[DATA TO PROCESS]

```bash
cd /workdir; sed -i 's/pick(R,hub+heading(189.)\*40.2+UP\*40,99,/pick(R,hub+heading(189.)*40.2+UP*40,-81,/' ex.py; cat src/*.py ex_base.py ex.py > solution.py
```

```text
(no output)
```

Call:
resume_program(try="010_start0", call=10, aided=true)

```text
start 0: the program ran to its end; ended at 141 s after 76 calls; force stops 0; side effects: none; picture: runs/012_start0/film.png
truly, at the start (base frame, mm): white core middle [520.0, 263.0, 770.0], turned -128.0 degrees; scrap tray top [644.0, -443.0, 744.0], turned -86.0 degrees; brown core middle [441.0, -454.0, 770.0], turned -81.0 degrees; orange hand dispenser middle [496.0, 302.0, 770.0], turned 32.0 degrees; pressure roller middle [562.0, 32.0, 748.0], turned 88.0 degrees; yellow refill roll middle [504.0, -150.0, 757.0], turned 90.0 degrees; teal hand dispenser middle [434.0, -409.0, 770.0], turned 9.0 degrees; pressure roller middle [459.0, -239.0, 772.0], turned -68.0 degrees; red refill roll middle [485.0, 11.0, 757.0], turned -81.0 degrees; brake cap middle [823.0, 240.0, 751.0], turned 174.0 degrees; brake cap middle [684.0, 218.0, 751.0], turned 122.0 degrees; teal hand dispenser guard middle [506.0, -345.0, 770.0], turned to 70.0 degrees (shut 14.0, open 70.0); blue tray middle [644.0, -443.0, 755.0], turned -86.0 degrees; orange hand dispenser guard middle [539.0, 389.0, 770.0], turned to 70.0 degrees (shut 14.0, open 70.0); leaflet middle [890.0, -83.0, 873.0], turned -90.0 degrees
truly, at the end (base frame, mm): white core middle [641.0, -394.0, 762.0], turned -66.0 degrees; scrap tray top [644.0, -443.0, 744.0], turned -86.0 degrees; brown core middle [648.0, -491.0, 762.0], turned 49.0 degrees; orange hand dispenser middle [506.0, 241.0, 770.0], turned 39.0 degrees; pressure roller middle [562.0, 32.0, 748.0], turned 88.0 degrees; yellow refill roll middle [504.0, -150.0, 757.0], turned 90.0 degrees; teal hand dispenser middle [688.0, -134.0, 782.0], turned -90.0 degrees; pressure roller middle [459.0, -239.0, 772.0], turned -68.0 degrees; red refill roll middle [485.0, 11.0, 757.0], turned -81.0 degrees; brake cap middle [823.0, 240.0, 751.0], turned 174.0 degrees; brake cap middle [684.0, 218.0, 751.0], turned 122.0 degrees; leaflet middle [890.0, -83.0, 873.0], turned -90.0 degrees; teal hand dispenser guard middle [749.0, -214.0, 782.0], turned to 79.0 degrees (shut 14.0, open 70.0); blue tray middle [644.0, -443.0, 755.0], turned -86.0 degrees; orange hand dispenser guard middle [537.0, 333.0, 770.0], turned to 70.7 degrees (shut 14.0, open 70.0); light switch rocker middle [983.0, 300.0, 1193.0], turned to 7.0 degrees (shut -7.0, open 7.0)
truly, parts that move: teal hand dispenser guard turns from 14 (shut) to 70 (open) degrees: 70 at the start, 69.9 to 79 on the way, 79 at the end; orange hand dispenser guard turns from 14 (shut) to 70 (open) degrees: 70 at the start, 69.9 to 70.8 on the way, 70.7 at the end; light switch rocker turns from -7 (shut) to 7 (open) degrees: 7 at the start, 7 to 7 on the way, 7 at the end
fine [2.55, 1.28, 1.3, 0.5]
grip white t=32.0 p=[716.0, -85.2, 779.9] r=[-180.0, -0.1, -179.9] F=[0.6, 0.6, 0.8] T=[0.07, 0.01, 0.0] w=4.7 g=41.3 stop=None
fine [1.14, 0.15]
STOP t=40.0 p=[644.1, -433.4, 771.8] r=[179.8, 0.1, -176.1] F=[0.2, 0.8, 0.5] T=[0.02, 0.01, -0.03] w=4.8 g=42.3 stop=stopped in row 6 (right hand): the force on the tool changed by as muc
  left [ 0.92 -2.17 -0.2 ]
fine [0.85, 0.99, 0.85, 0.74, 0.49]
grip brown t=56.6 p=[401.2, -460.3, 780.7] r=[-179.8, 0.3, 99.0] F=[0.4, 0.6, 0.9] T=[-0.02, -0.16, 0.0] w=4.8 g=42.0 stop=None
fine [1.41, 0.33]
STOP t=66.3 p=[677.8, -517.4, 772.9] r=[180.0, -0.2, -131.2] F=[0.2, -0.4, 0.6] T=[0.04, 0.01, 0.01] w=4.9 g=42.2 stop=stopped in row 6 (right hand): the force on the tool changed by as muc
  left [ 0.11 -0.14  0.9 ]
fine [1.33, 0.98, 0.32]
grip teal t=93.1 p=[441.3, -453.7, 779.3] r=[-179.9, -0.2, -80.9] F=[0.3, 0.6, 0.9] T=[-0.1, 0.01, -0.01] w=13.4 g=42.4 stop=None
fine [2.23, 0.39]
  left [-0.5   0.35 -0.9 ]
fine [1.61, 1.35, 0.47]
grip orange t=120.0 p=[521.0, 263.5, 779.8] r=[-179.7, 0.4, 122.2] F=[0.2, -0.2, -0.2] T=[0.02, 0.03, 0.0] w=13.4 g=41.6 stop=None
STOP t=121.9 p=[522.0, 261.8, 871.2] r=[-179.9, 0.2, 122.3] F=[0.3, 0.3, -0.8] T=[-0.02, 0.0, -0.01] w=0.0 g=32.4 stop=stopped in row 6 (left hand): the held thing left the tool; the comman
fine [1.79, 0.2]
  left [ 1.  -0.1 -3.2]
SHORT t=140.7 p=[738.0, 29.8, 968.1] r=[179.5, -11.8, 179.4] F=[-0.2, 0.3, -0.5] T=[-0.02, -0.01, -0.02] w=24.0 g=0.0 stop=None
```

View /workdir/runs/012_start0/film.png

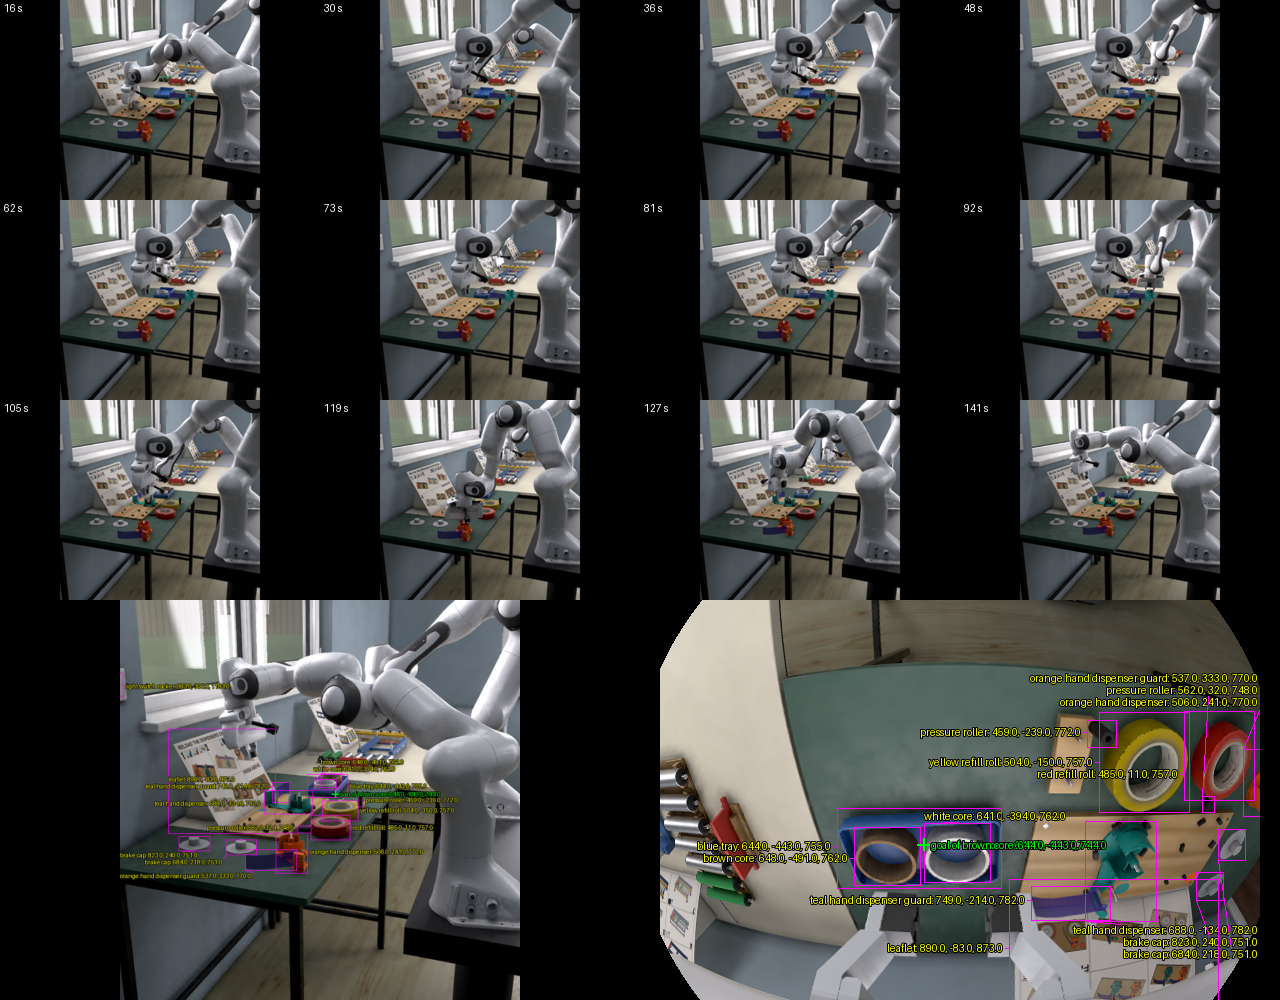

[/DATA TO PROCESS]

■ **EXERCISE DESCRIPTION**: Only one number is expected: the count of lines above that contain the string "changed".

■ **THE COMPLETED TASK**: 2